Except it wasn’t the fat depressive or the man in the plastic mask.

“Lady Elizabeth?” Someone clicked their fingers and for the first time in days light pushed in against her scrunched-up eyes. Without even being aware of it, LizAlec pulled her sodden paper gown more tightly around her.

The new voice was cultured, its accent well-bred Parisian. Lady Elizabeth Alexandra Fabio rolled away from the wall, blinking into the sudden glare. This was no simple lightstick like Laughing Boy’s. The new man held a small Braun lamp, the circular kind she’d seen on sale in the Rue de Rivoli. And his clothes were a whole gold card away from those worn by the two goons. Silk jacket padded at the shoulders to give him width, double cuffs kept closed with jade links, an obsidian signet ring circling the little finger of his left hand. Even his black English-made shoes were unscuffed by the dust.

He was tall enough to tower over LizAlec and he was so thin that it looked like someone had just lacquered his bones with skin and missed out the muscle. All of that LizAlec saw, but she missed the small enamel button in his lapel indicating membership of an Order that tithed five per cent of everything he earned and made Opus Dei look liberal. And she missed the discreet contacts that changed his eyes from green to grey.

Crouched back on her heels, bare knees tight together, LizAlec pressed her hands hard against the ground to steady herself and took another look at the man. He was in his early forties, maybe late thirties, with long swept-back hair that was flecked with grey. His face had character enough to pass for experienced, but was not so lined that it was yet old. The twist to his lips was natural, by the look of it.
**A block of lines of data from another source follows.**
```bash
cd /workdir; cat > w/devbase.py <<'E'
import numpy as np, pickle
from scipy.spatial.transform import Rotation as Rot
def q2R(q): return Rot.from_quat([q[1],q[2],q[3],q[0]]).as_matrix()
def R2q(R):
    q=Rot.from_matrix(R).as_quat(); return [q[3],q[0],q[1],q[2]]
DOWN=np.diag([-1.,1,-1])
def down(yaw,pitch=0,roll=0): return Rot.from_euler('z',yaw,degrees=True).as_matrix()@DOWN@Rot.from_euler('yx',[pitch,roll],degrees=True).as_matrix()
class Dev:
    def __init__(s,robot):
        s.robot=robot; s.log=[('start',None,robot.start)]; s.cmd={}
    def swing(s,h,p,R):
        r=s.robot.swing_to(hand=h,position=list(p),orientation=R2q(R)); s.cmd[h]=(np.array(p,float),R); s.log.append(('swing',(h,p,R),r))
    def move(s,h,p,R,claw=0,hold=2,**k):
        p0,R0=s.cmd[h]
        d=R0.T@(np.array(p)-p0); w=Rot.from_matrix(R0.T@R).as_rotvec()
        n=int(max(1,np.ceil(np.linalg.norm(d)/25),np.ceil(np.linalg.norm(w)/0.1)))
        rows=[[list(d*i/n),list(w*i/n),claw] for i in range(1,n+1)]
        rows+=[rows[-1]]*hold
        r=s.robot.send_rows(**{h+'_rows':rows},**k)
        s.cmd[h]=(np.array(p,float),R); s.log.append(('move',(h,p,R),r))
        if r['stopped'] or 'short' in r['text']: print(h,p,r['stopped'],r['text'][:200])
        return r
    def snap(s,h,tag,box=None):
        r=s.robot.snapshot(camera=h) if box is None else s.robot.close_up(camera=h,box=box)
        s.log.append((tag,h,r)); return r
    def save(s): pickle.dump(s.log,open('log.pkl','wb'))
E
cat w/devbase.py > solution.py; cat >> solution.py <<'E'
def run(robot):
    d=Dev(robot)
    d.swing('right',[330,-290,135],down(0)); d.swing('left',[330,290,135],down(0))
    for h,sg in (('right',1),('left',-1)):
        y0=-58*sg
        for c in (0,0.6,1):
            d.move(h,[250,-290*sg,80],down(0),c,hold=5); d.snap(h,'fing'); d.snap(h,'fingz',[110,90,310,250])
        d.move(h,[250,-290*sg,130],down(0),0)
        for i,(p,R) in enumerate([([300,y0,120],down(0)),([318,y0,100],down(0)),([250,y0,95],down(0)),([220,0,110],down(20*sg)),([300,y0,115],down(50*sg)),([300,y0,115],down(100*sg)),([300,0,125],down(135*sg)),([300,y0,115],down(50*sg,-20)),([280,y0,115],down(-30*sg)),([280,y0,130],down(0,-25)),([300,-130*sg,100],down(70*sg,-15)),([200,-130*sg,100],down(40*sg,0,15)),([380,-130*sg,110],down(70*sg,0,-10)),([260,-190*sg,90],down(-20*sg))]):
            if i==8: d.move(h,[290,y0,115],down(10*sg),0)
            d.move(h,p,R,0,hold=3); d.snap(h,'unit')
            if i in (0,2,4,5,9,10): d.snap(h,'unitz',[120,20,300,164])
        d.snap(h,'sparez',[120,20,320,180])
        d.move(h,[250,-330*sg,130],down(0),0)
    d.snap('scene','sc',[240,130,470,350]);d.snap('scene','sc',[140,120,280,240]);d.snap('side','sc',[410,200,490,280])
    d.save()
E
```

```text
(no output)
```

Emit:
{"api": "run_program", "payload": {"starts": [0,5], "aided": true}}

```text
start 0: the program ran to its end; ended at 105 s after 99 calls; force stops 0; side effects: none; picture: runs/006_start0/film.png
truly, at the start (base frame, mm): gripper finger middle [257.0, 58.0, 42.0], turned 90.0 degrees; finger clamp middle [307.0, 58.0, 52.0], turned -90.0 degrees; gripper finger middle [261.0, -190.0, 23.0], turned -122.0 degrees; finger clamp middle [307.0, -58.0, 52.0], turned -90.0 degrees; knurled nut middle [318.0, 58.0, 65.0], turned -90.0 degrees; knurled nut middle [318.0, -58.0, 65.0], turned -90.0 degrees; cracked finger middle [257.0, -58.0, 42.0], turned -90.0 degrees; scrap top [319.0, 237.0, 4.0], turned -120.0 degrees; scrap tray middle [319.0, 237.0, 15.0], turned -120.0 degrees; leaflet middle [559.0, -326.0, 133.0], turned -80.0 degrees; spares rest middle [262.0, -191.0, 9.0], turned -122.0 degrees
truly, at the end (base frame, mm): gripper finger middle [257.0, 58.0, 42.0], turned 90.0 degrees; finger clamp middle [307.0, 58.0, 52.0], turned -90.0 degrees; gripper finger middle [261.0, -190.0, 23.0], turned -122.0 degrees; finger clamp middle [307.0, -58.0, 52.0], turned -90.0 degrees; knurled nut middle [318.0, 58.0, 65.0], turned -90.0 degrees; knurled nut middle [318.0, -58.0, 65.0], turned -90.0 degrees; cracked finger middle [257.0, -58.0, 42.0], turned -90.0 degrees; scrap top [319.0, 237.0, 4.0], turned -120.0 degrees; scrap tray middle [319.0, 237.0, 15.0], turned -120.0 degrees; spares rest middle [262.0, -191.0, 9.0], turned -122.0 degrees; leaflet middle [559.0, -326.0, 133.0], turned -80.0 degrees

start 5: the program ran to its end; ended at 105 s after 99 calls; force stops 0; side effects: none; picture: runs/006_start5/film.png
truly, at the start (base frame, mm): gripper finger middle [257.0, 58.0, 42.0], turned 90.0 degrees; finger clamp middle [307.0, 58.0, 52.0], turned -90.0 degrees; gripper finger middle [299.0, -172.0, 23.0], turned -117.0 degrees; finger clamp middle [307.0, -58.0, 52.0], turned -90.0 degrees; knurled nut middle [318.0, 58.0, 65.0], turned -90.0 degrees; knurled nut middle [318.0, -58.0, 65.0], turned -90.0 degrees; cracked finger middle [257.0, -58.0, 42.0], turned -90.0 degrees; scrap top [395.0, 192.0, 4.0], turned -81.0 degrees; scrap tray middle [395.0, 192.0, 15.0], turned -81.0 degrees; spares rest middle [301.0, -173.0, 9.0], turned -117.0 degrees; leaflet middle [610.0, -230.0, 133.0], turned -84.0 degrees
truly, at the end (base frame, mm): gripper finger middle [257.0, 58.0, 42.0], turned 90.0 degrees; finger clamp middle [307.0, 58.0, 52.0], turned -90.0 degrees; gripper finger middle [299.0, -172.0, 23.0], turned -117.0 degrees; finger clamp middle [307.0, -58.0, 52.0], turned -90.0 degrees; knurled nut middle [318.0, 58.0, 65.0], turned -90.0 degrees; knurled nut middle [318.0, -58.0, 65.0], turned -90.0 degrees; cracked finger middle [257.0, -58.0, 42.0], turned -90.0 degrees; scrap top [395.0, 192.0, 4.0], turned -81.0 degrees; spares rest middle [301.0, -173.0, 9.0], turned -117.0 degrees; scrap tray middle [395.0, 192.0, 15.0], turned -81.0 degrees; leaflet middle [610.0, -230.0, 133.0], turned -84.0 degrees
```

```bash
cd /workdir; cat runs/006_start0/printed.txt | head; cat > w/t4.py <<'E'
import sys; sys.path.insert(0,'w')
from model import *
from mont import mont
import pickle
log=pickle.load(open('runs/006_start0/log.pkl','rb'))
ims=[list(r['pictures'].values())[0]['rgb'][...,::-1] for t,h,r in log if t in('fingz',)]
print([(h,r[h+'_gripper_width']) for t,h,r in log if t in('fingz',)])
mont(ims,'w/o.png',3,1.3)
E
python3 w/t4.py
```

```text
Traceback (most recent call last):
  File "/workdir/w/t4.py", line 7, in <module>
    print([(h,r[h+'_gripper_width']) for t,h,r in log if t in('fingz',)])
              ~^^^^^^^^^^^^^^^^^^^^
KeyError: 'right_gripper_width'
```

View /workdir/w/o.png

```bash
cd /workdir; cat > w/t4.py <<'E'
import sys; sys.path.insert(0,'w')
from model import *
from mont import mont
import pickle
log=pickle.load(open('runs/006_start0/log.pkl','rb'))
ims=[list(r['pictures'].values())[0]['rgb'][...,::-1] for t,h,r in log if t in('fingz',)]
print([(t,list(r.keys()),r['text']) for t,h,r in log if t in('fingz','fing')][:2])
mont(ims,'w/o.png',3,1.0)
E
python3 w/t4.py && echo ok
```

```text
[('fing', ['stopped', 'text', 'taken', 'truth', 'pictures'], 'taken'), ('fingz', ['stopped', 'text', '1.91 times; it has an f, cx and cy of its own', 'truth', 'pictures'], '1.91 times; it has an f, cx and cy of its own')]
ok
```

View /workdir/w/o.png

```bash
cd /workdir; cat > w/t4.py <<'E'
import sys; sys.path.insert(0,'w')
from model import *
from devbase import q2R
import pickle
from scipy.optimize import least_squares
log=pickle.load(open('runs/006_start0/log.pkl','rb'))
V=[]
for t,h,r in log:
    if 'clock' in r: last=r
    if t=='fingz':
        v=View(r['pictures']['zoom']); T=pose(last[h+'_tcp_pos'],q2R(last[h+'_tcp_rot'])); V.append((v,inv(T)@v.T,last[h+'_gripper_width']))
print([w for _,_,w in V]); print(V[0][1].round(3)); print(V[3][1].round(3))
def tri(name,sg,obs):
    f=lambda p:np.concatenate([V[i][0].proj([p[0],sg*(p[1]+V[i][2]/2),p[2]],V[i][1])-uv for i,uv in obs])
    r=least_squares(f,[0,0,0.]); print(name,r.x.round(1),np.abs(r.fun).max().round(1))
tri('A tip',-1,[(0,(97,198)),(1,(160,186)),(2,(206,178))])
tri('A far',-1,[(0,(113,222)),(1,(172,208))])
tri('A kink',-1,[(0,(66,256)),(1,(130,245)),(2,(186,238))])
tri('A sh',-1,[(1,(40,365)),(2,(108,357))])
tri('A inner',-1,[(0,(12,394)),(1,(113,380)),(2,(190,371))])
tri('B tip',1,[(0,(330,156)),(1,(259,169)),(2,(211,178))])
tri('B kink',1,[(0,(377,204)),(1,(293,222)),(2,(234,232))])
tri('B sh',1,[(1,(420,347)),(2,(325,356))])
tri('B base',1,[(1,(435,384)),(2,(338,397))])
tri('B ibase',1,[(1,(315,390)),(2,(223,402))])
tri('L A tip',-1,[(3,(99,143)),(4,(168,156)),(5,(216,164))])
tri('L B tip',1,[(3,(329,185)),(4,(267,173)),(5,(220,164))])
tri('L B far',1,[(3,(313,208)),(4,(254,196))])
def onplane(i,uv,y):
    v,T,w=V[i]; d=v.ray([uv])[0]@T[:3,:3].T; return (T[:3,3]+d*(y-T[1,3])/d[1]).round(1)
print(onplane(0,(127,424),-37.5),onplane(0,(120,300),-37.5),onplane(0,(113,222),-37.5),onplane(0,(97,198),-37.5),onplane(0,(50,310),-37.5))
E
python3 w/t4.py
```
His sneer was practised, but not quite perfect enough to come from a surgeon’s lipid-coated scalpel. LizAlec had a nasty feeling she’d seen the man before, and she hadn’t liked him then either.

“Lady Elizabeth?” Impatience was what LizAlec heard and what she reacted against.

“It’s LizAlec,” she said shortly, pushing herself upright.

“No,” he said, “it’s whatever I want it to be.” And before LizAlec could reply, he caught her left arm and twisted it hard up behind her back until she thought the bones would break. LizAlec could almost feel his eyes rake down her naked spine and buttocks, and then he shoved her forward, bouncing her into a wall.